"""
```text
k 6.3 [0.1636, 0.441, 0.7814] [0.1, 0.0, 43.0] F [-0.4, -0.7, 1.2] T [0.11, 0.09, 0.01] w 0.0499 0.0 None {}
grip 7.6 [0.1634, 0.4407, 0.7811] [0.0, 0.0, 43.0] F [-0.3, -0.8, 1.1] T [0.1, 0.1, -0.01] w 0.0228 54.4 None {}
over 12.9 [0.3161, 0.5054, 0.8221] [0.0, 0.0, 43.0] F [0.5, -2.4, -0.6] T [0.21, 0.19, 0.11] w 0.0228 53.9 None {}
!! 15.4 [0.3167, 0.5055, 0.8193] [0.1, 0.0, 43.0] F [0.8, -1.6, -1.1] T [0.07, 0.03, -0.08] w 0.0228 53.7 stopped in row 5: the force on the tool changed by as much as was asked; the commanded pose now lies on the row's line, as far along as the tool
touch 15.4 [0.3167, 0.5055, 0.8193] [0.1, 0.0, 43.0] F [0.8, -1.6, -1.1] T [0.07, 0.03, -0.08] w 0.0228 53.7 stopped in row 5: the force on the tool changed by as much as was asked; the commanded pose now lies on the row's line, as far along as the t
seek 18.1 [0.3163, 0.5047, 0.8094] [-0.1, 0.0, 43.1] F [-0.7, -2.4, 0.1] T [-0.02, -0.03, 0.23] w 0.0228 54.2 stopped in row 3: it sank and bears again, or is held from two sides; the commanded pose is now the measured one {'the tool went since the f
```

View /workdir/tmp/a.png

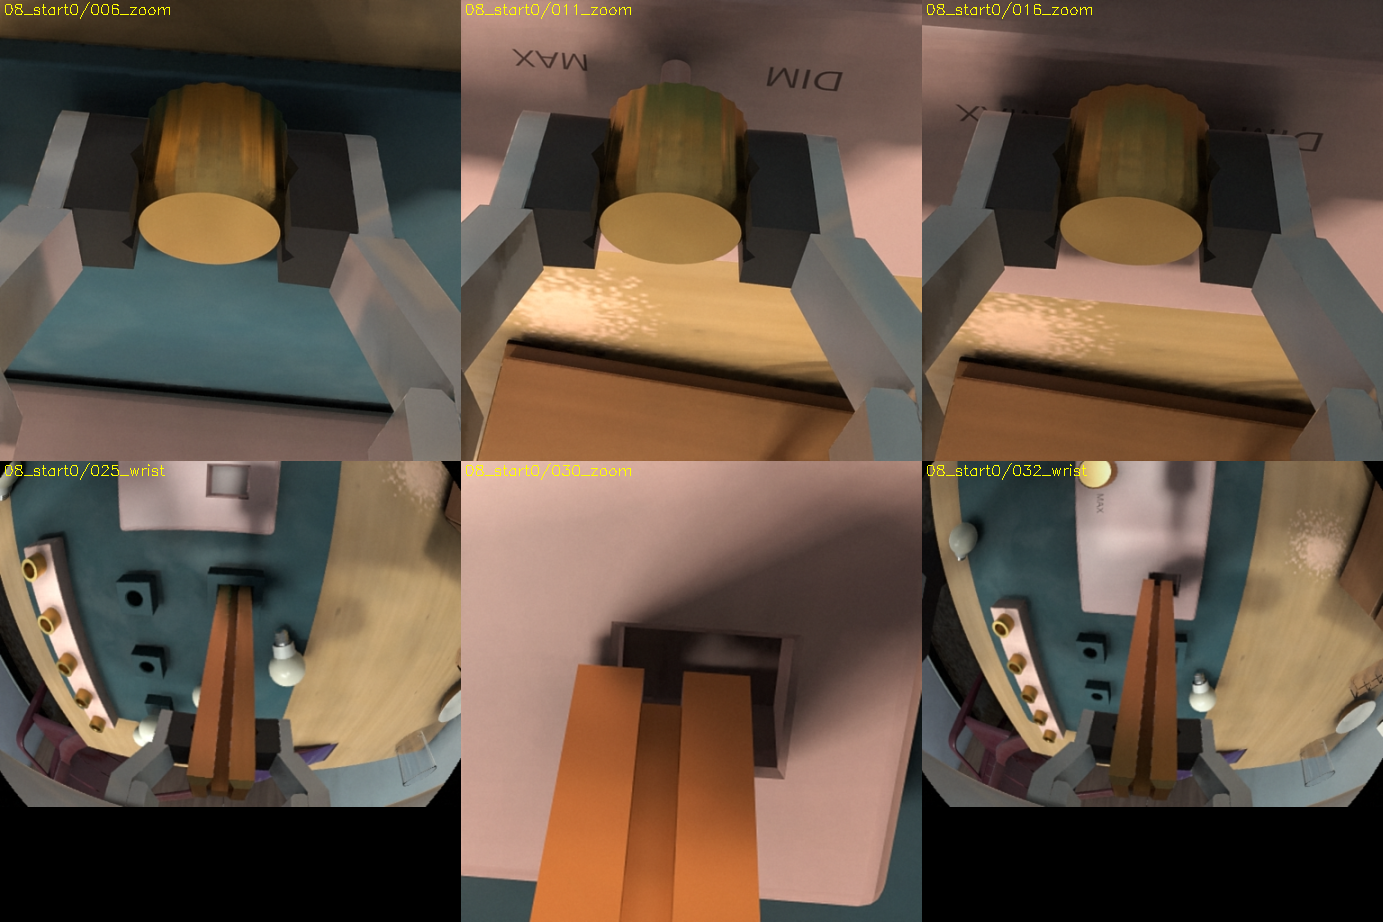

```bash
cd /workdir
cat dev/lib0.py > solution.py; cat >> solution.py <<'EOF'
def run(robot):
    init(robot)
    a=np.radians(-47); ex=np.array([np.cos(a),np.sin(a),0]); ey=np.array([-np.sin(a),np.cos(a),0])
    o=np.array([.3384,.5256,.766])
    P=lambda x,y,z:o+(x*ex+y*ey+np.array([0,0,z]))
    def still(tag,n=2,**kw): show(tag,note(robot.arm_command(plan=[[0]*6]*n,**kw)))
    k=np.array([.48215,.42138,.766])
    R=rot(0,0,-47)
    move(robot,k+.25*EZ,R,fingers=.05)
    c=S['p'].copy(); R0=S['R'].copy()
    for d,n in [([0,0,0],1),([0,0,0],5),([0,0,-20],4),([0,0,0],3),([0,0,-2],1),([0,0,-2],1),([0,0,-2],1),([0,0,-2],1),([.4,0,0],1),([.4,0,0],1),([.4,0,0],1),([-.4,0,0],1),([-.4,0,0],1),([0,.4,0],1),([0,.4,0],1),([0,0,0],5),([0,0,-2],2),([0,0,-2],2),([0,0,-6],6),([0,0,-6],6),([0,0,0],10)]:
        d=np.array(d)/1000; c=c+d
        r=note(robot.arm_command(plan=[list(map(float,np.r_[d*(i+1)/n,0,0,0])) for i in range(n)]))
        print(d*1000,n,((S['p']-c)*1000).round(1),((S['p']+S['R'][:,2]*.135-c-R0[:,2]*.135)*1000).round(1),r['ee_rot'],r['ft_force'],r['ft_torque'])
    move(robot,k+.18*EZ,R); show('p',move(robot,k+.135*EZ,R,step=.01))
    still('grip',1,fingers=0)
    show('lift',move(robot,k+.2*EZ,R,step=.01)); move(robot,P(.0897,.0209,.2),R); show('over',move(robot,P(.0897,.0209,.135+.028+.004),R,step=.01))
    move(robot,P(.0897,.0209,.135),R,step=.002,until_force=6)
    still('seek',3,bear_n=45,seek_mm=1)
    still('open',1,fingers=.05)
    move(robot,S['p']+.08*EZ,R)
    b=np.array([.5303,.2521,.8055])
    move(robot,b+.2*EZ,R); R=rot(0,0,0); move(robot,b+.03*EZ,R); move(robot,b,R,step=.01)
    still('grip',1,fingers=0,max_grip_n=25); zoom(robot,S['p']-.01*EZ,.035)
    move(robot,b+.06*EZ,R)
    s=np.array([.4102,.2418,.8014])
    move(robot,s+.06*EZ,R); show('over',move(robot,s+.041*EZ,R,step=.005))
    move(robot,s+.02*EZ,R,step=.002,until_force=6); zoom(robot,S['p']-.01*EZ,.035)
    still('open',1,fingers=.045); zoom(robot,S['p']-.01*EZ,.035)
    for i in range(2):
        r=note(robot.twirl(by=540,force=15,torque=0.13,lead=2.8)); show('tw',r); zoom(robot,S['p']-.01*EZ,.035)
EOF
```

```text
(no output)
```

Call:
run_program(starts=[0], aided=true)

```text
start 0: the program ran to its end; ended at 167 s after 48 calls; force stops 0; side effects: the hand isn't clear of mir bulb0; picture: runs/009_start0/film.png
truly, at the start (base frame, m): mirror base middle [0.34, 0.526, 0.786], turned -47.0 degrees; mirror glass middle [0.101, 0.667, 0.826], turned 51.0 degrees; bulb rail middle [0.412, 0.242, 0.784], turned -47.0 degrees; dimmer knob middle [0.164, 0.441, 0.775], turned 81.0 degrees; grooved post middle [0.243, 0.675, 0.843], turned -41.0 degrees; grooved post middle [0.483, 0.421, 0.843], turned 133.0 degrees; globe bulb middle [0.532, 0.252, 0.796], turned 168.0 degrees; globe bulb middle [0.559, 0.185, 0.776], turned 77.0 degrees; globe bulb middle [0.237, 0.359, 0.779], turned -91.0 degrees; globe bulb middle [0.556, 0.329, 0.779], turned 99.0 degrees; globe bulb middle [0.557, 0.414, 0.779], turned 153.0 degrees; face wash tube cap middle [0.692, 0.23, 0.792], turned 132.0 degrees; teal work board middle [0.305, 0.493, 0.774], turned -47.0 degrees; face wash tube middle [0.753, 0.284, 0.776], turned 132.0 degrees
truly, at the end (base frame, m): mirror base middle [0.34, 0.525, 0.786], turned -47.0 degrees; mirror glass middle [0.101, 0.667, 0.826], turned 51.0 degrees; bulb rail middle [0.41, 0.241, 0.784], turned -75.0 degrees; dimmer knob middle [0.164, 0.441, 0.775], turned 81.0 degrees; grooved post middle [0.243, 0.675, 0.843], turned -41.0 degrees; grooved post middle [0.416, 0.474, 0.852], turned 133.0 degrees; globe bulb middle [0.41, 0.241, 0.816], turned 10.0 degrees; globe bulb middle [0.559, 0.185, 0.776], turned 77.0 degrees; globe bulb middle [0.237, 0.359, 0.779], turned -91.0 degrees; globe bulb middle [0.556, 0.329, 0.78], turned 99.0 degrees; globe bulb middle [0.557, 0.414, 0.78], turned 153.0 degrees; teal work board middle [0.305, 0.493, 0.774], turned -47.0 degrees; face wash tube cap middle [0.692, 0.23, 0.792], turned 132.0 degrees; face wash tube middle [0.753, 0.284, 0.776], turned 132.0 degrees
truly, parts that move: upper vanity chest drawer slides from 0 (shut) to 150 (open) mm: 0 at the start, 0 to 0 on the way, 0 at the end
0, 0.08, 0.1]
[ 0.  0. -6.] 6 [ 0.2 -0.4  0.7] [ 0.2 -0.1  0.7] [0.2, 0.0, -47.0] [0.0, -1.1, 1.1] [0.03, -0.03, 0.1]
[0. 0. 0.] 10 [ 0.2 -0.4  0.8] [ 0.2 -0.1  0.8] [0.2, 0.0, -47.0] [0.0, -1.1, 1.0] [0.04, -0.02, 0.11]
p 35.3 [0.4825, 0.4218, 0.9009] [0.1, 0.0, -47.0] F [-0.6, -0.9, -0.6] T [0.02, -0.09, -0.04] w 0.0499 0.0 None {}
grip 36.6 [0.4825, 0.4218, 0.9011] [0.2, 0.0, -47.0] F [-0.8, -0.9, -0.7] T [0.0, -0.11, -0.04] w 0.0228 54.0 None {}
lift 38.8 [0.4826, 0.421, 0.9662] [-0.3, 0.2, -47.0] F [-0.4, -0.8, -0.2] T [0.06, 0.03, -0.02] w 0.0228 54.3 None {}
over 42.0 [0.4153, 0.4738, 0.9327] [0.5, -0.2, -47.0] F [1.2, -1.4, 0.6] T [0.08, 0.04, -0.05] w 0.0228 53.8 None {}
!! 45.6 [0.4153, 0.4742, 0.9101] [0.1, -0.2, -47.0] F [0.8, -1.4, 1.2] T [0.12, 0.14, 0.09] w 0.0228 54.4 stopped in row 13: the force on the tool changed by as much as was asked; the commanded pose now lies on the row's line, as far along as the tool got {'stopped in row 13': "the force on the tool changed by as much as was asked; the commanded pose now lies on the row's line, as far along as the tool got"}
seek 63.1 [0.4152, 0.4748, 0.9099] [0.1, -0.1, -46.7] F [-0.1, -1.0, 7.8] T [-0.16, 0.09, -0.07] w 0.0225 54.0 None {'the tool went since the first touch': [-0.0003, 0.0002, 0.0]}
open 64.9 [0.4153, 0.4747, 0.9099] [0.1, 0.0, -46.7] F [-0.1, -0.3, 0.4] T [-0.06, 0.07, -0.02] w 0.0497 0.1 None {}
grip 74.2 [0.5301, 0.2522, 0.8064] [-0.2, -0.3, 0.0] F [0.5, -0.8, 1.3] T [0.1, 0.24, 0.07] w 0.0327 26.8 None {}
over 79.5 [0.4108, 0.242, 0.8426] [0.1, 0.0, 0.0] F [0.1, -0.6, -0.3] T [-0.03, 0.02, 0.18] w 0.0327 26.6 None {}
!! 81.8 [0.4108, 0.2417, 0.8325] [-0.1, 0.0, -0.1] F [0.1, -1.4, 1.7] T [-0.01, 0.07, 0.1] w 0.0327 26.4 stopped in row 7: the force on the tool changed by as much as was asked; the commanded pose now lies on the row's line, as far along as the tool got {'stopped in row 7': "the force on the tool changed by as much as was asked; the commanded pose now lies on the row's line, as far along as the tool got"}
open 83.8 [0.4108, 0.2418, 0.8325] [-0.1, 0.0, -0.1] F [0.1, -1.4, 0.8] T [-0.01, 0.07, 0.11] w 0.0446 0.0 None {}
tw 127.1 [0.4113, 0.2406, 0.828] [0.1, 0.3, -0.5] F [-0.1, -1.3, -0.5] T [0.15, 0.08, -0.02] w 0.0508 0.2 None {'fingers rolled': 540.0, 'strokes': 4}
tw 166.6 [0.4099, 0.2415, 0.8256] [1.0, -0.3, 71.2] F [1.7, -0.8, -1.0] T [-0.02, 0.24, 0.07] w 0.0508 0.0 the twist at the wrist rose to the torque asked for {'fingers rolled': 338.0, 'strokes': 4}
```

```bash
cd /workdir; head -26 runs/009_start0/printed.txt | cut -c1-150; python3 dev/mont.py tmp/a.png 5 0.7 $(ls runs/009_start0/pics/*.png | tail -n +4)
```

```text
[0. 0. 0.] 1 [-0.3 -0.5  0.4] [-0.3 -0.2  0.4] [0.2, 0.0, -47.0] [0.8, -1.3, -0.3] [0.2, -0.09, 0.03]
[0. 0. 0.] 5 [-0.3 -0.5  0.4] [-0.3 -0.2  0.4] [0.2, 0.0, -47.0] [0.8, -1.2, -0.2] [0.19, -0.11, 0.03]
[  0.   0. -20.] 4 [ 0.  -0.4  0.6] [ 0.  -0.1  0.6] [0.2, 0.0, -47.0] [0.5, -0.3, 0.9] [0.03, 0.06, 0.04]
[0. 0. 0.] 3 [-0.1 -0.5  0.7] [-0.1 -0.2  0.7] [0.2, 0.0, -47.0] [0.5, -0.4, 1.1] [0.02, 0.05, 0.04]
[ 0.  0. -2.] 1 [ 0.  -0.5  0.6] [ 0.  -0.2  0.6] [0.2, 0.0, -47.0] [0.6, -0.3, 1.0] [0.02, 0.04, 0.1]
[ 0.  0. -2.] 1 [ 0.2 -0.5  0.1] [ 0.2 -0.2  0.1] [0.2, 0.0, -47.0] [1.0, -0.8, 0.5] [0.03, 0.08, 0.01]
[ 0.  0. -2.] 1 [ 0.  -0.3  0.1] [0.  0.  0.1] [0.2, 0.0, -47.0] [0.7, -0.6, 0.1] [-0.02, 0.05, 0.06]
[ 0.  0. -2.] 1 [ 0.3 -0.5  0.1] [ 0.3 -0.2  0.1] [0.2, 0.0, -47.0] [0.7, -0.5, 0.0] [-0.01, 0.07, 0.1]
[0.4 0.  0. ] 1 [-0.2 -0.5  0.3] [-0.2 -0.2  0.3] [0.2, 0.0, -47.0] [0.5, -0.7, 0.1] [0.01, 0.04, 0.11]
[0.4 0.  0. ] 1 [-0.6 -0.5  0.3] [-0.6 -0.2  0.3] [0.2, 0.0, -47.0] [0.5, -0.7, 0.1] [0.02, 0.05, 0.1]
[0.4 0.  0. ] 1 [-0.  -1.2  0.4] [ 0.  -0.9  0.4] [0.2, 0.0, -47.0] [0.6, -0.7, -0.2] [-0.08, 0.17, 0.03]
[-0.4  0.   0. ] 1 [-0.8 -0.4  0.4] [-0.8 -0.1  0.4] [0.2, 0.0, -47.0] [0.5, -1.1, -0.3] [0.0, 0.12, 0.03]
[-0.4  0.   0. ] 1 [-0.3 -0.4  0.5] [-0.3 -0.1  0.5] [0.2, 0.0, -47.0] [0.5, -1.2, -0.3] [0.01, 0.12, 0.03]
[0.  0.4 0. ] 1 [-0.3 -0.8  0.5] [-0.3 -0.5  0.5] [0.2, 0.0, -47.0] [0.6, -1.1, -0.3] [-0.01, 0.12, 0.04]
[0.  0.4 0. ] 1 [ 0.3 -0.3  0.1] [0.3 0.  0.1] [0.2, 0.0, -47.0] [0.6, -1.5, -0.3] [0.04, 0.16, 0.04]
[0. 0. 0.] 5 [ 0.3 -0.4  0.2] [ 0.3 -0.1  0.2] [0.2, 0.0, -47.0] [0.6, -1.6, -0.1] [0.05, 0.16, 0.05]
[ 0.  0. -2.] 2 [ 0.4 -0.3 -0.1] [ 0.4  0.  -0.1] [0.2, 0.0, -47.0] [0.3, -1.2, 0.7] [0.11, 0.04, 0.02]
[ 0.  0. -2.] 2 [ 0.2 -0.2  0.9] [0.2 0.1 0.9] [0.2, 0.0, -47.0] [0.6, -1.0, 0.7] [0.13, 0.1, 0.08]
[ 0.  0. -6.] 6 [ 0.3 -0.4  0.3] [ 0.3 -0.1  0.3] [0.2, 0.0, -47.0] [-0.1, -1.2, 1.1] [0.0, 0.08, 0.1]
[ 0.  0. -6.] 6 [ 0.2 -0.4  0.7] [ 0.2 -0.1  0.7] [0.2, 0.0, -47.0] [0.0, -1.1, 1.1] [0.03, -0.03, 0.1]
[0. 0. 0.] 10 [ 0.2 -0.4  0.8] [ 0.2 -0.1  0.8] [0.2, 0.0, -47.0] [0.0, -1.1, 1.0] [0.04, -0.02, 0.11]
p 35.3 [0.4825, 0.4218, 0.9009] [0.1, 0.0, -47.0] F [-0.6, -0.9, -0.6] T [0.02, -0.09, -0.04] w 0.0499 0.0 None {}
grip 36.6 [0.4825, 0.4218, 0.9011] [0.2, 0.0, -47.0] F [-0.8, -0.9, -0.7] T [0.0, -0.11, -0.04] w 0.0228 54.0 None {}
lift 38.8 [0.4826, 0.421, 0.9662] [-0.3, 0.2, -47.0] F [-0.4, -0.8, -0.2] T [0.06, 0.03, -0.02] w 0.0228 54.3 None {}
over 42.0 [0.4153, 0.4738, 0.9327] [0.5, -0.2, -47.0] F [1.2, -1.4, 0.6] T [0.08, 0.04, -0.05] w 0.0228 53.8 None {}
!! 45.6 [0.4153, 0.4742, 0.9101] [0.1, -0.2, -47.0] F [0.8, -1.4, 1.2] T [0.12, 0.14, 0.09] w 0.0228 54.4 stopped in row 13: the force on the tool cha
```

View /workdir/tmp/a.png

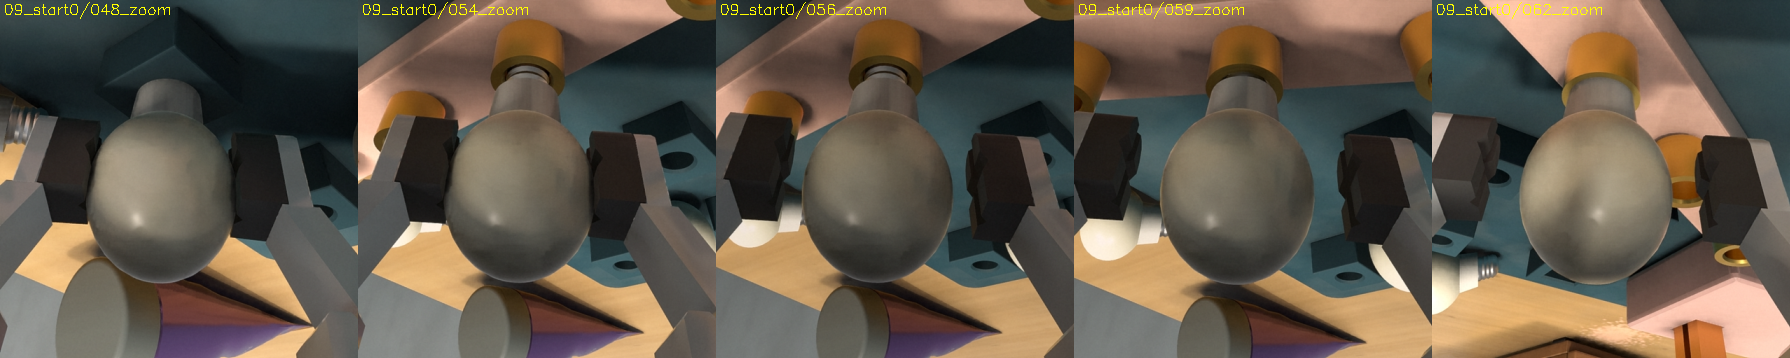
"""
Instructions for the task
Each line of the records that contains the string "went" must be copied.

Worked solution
seek 18.1 [0.3163, 0.5047, 0.8094] [-0.1, 0.0, 43.1] F [-0.7, -2.4, 0.1] T [-0.02, -0.03, 0.23] w 0.0228 54.2 stopped in row 3: it sank and bears again, or is held from two sides; the commanded pose is now the measured one {'the tool went since the f
seek 63.1 [0.4152, 0.4748, 0.9099] [0.1, -0.1, -46.7] F [-0.1, -1.0, 7.8] T [-0.16, 0.09, -0.07] w 0.0225 54.0 None {'the tool went since the first touch': [-0.0003, 0.0002, 0.0]}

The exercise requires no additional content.